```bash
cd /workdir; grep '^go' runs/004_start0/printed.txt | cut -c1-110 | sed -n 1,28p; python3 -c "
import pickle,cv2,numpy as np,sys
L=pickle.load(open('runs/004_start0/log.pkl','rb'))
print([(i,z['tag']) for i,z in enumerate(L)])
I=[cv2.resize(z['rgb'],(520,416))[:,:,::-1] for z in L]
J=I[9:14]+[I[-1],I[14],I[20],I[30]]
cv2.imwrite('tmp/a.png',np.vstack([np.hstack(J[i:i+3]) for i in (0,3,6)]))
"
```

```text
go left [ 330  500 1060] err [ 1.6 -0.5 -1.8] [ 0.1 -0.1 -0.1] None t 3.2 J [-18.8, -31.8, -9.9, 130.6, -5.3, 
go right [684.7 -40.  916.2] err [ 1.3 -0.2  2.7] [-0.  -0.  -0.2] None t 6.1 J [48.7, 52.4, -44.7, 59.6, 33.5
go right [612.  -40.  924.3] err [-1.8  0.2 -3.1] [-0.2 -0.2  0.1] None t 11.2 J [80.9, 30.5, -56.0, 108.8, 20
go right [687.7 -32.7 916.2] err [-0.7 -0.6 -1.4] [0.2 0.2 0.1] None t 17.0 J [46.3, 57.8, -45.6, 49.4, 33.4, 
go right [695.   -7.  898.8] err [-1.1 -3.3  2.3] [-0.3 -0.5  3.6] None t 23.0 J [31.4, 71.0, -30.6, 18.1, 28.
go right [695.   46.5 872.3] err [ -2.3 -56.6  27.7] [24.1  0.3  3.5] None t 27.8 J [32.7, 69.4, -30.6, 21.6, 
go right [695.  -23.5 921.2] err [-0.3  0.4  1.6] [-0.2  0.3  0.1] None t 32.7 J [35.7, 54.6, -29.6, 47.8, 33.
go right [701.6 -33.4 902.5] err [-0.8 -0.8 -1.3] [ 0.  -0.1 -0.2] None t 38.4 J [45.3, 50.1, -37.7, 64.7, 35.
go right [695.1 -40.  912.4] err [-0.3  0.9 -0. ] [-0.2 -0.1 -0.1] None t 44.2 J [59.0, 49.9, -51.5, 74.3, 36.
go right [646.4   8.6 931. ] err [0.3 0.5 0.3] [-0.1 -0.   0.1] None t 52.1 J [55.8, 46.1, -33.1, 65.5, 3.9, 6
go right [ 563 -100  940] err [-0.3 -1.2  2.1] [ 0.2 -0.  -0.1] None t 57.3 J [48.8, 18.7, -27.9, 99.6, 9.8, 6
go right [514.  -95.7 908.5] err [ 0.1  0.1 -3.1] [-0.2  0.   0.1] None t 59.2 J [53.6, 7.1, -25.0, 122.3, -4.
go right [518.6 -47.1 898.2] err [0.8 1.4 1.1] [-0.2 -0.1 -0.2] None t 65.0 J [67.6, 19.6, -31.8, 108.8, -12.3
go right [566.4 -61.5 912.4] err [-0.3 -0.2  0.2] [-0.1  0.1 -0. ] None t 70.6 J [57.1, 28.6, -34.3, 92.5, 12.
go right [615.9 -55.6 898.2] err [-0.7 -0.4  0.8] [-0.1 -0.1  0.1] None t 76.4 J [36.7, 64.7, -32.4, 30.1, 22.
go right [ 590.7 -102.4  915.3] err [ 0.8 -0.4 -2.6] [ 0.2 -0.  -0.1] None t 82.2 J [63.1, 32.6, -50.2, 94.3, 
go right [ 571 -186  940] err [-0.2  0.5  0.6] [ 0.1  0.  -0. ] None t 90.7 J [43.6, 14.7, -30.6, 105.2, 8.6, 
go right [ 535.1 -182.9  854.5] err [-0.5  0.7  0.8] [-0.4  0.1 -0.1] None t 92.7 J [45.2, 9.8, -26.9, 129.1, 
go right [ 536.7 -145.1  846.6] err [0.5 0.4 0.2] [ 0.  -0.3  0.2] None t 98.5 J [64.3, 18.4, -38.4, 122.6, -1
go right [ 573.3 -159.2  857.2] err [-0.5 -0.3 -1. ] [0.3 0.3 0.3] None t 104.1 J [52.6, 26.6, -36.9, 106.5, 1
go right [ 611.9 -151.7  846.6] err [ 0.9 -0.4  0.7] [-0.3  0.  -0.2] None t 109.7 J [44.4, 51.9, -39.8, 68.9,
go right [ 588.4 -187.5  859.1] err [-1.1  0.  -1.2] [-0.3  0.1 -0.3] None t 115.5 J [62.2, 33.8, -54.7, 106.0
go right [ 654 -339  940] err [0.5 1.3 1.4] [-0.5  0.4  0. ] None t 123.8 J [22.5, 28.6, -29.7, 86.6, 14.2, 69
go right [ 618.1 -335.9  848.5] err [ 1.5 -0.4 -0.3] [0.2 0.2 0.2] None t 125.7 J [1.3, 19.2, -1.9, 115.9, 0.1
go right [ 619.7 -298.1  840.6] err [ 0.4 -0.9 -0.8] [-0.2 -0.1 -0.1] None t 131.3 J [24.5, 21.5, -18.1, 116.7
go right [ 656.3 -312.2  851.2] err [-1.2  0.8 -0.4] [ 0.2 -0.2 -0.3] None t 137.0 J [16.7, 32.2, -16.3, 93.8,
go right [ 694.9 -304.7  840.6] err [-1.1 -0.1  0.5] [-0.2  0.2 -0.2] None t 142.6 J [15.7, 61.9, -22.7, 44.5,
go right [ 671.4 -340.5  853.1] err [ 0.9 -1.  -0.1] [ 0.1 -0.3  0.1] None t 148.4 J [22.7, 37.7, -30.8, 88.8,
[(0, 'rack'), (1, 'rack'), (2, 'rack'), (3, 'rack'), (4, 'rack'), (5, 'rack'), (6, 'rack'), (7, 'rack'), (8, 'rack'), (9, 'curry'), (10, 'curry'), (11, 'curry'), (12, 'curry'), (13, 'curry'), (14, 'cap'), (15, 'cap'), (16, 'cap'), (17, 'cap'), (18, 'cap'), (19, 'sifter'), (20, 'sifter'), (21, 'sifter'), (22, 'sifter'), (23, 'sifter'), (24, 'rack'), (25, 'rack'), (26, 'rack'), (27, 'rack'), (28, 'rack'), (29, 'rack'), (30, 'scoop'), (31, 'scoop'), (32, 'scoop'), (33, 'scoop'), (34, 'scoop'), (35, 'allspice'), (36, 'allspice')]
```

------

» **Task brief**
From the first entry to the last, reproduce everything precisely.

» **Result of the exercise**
```bash
cd /workdir; grep '^go' runs/004_start0/printed.txt | cut -c1-110 | sed -n 1,28p; python3 -c "
import pickle,cv2,numpy as np,sys
L=pickle.load(open('runs/004_start0/log.pkl','rb'))
print([(i,z['tag']) for i,z in enumerate(L)])
I=[cv2.resize(z['rgb'],(520,416))[:,:,::-1] for z in L]
J=I[9:14]+[I[-1],I[14],I[20],I[30]]
cv2.imwrite('tmp/a.png',np.vstack([np.hstack(J[i:i+3]) for i in (0,3,6)]))
"
```

```text
go left [ 330  500 1060] err [ 1.6 -0.5 -1.8] [ 0.1 -0.1 -0.1] None t 3.2 J [-18.8, -31.8, -9.9, 130.6, -5.3, 
go right [684.7 -40.  916.2] err [ 1.3 -0.2  2.7] [-0.  -0.  -0.2] None t 6.1 J [48.7, 52.4, -44.7, 59.6, 33.5
go right [612.  -40.  924.3] err [-1.8  0.2 -3.1] [-0.2 -0.2  0.1] None t 11.2 J [80.9, 30.5, -56.0, 108.8, 20
go right [687.7 -32.7 916.2] err [-0.7 -0.6 -1.4] [0.2 0.2 0.1] None t 17.0 J [46.3, 57.8, -45.6, 49.4, 33.4, 
go right [695.   -7.  898.8] err [-1.1 -3.3  2.3] [-0.3 -0.5  3.6] None t 23.0 J [31.4, 71.0, -30.6, 18.1, 28.
go right [695.   46.5 872.3] err [ -2.3 -56.6  27.7] [24.1  0.3  3.5] None t 27.8 J [32.7, 69.4, -30.6, 21.6, 
go right [695.  -23.5 921.2] err [-0.3  0.4  1.6] [-0.2  0.3  0.1] None t 32.7 J [35.7, 54.6, -29.6, 47.8, 33.
go right [701.6 -33.4 902.5] err [-0.8 -0.8 -1.3] [ 0.  -0.1 -0.2] None t 38.4 J [45.3, 50.1, -37.7, 64.7, 35.
go right [695.1 -40.  912.4] err [-0.3  0.9 -0. ] [-0.2 -0.1 -0.1] None t 44.2 J [59.0, 49.9, -51.5, 74.3, 36.
go right [646.4   8.6 931. ] err [0.3 0.5 0.3] [-0.1 -0.   0.1] None t 52.1 J [55.8, 46.1, -33.1, 65.5, 3.9, 6
go right [ 563 -100  940] err [-0.3 -1.2  2.1] [ 0.2 -0.  -0.1] None t 57.3 J [48.8, 18.7, -27.9, 99.6, 9.8, 6
go right [514.  -95.7 908.5] err [ 0.1  0.1 -3.1] [-0.2  0.   0.1] None t 59.2 J [53.6, 7.1, -25.0, 122.3, -4.
go right [518.6 -47.1 898.2] err [0.8 1.4 1.1] [-0.2 -0.1 -0.2] None t 65.0 J [67.6, 19.6, -31.8, 108.8, -12.3
go right [566.4 -61.5 912.4] err [-0.3 -0.2  0.2] [-0.1  0.1 -0. ] None t 70.6 J [57.1, 28.6, -34.3, 92.5, 12.
go right [615.9 -55.6 898.2] err [-0.7 -0.4  0.8] [-0.1 -0.1  0.1] None t 76.4 J [36.7, 64.7, -32.4, 30.1, 22.
go right [ 590.7 -102.4  915.3] err [ 0.8 -0.4 -2.6] [ 0.2 -0.  -0.1] None t 82.2 J [63.1, 32.6, -50.2, 94.3, 
go right [ 571 -186  940] err [-0.2  0.5  0.6] [ 0.1  0.  -0. ] None t 90.7 J [43.6, 14.7, -30.6, 105.2, 8.6, 
go right [ 535.1 -182.9  854.5] err [-0.5  0.7  0.8] [-0.4  0.1 -0.1] None t 92.7 J [45.2, 9.8, -26.9, 129.1, 
go right [ 536.7 -145.1  846.6] err [0.5 0.4 0.2] [ 0.  -0.3  0.2] None t 98.5 J [64.3, 18.4, -38.4, 122.6, -1
go right [ 573.3 -159.2  857.2] err [-0.5 -0.3 -1. ] [0.3 0.3 0.3] None t 104.1 J [52.6, 26.6, -36.9, 106.5, 1
go right [ 611.9 -151.7  846.6] err [ 0.9 -0.4  0.7] [-0.3  0.  -0.2] None t 109.7 J [44.4, 51.9, -39.8, 68.9,
go right [ 588.4 -187.5  859.1] err [-1.1  0.  -1.2] [-0.3  0.1 -0.3] None t 115.5 J [62.2, 33.8, -54.7, 106.0
go right [ 654 -339  940] err [0.5 1.3 1.4] [-0.5  0.4  0. ] None t 123.8 J [22.5, 28.6, -29.7, 86.6, 14.2, 69
go right [ 618.1 -335.9  848.5] err [ 1.5 -0.4 -0.3] [0.2 0.2 0.2] None t 125.7 J [1.3, 19.2, -1.9, 115.9, 0.1
go right [ 619.7 -298.1  840.6] err [ 0.4 -0.9 -0.8] [-0.2 -0.1 -0.1] None t 131.3 J [24.5, 21.5, -18.1, 116.7
go right [ 656.3 -312.2  851.2] err [-1.2  0.8 -0.4] [ 0.2 -0.2 -0.3] None t 137.0 J [16.7, 32.2, -16.3, 93.8,
go right [ 694.9 -304.7  840.6] err [-1.1 -0.1  0.5] [-0.2  0.2 -0.2] None t 142.6 J [15.7, 61.9, -22.7, 44.5,
go right [ 671.4 -340.5  853.1] err [ 0.9 -1.  -0.1] [ 0.1 -0.3  0.1] None t 148.4 J [22.7, 37.7, -30.8, 88.8,
[(0, 'rack'), (1, 'rack'), (2, 'rack'), (3, 'rack'), (4, 'rack'), (5, 'rack'), (6, 'rack'), (7, 'rack'), (8, 'rack'), (9, 'curry'), (10, 'curry'), (11, 'curry'), (12, 'curry'), (13, 'curry'), (14, 'cap'), (15, 'cap'), (16, 'cap'), (17, 'cap'), (18, 'cap'), (19, 'sifter'), (20, 'sifter'), (21, 'sifter'), (22, 'sifter'), (23, 'sifter'), (24, 'rack'), (25, 'rack'), (26, 'rack'), (27, 'rack'), (28, 'rack'), (29, 'rack'), (30, 'scoop'), (31, 'scoop'), (32, 'scoop'), (33, 'scoop'), (34, 'scoop'), (35, 'allspice'), (36, 'allspice')]
```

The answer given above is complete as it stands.